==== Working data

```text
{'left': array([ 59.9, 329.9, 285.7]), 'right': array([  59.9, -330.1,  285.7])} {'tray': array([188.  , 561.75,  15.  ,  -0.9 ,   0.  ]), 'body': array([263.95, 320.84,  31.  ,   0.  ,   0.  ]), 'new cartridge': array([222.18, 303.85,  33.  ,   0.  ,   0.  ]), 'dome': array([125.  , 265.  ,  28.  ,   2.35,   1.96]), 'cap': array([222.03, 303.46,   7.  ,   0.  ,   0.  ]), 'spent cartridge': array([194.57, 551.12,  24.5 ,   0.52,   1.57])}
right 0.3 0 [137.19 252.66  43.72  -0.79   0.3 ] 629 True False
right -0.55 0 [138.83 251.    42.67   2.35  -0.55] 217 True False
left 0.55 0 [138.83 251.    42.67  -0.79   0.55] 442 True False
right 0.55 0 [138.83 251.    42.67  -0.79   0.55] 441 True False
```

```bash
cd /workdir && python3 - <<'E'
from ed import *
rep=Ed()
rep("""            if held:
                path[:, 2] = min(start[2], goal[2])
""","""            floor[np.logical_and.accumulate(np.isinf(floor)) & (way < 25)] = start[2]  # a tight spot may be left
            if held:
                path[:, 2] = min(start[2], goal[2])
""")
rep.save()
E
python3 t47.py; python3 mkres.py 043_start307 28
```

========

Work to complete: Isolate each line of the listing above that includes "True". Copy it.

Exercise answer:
right 0.3 0 [137.19 252.66  43.72  -0.79   0.3 ] 629 True False
right -0.55 0 [138.83 251.    42.67   2.35  -0.55] 217 True False
left 0.55 0 [138.83 251.    42.67  -0.79   0.55] 442 True False
right 0.55 0 [138.83 251.    42.67  -0.79   0.55] 441 True False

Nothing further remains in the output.